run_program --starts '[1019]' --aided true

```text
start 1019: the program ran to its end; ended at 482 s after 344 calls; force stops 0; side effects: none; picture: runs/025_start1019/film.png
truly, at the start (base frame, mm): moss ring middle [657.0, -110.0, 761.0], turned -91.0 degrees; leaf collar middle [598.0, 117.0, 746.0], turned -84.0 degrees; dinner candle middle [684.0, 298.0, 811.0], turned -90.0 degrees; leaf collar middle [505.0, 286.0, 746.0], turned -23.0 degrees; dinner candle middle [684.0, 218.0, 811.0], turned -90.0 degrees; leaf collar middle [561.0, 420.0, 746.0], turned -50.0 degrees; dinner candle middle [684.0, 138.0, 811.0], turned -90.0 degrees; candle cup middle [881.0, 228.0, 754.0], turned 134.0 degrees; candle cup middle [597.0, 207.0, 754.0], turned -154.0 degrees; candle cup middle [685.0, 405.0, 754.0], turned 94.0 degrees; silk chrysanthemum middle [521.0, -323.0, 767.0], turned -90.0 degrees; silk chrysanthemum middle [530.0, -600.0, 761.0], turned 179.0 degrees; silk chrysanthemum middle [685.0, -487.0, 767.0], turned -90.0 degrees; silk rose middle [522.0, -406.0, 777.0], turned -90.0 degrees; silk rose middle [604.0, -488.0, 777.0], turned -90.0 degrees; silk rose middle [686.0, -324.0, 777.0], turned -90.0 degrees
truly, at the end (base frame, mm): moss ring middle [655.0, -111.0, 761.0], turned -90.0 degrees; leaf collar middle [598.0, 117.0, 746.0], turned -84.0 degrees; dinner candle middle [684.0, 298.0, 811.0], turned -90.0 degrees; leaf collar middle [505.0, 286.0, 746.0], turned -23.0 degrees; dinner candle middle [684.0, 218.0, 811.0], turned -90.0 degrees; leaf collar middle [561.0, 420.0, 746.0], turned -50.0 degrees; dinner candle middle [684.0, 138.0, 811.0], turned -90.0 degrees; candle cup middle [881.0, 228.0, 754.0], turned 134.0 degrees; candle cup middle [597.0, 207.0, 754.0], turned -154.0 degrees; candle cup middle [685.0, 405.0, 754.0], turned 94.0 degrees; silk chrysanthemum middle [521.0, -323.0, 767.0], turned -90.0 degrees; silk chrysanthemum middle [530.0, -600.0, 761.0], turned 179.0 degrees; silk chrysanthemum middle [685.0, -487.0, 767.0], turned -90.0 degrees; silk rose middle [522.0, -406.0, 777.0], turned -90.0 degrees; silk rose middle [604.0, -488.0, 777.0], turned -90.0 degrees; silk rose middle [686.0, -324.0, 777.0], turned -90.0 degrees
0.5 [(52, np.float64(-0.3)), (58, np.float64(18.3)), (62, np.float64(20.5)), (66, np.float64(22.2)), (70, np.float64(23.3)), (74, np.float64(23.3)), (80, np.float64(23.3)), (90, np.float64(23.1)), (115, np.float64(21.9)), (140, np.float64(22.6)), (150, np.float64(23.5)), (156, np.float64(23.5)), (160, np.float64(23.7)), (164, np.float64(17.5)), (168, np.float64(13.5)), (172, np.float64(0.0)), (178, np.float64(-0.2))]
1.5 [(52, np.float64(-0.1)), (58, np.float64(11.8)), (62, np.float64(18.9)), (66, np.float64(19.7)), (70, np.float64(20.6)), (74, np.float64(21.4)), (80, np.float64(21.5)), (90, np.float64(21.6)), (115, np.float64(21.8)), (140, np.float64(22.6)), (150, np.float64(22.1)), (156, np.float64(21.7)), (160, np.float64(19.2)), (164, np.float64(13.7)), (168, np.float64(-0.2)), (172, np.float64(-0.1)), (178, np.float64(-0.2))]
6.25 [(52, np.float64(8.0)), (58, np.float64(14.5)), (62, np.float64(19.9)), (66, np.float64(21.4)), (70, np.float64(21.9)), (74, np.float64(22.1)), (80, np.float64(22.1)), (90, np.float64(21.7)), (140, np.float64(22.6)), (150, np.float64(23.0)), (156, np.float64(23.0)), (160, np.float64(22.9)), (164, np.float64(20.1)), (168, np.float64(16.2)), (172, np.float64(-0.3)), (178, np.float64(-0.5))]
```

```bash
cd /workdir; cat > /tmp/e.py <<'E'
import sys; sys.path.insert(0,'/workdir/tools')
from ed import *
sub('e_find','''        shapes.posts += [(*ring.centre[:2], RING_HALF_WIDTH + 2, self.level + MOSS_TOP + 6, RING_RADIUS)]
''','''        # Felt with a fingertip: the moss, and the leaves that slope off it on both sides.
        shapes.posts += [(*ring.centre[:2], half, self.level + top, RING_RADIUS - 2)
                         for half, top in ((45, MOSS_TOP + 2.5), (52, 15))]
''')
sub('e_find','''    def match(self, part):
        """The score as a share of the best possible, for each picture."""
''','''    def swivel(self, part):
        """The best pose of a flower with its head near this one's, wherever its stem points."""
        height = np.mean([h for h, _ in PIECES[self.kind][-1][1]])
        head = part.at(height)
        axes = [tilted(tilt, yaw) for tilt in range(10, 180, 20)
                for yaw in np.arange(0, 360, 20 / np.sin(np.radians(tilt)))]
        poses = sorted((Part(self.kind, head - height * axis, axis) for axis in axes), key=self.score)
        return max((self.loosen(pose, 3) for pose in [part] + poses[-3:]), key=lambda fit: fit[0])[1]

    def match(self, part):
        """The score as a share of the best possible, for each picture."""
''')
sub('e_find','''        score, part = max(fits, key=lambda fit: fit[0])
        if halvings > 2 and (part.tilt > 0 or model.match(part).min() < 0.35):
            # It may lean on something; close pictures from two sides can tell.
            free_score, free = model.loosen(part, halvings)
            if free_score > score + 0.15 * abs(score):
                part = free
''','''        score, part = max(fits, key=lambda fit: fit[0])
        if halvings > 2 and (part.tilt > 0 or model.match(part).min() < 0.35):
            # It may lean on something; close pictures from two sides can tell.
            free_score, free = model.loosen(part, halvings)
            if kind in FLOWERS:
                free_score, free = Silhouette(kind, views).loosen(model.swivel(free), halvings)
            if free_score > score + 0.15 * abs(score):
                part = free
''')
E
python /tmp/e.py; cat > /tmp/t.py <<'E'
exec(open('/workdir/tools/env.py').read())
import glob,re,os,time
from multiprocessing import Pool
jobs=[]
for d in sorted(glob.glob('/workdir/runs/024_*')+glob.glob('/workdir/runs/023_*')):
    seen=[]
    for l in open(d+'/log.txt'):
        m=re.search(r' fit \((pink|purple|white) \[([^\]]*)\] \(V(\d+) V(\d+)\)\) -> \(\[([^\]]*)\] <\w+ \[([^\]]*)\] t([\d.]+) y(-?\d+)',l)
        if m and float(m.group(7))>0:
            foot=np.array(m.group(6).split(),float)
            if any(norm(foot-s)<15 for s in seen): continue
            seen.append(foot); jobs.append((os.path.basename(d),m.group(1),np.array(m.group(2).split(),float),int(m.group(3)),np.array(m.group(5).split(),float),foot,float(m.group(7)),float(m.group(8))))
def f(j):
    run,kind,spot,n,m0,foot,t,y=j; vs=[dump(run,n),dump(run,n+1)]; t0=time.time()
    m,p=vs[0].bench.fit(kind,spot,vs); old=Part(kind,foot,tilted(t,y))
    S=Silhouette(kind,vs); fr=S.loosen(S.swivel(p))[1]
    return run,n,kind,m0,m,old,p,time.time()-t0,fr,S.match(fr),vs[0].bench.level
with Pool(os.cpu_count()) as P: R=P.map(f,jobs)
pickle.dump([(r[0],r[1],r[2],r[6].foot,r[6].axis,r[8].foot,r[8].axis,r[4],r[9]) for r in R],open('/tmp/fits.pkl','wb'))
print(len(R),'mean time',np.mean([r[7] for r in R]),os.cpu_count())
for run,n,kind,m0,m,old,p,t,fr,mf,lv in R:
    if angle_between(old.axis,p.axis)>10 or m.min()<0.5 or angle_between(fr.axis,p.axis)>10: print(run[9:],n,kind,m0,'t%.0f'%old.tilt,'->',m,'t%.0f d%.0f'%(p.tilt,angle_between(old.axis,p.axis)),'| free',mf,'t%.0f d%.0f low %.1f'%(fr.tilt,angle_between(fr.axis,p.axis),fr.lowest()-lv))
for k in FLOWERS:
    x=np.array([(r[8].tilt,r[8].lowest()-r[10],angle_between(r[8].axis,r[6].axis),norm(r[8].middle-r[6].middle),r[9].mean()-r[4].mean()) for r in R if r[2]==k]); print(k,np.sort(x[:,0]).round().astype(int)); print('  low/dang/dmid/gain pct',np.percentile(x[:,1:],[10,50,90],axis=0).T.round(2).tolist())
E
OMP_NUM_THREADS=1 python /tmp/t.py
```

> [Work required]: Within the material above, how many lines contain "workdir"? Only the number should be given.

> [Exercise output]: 4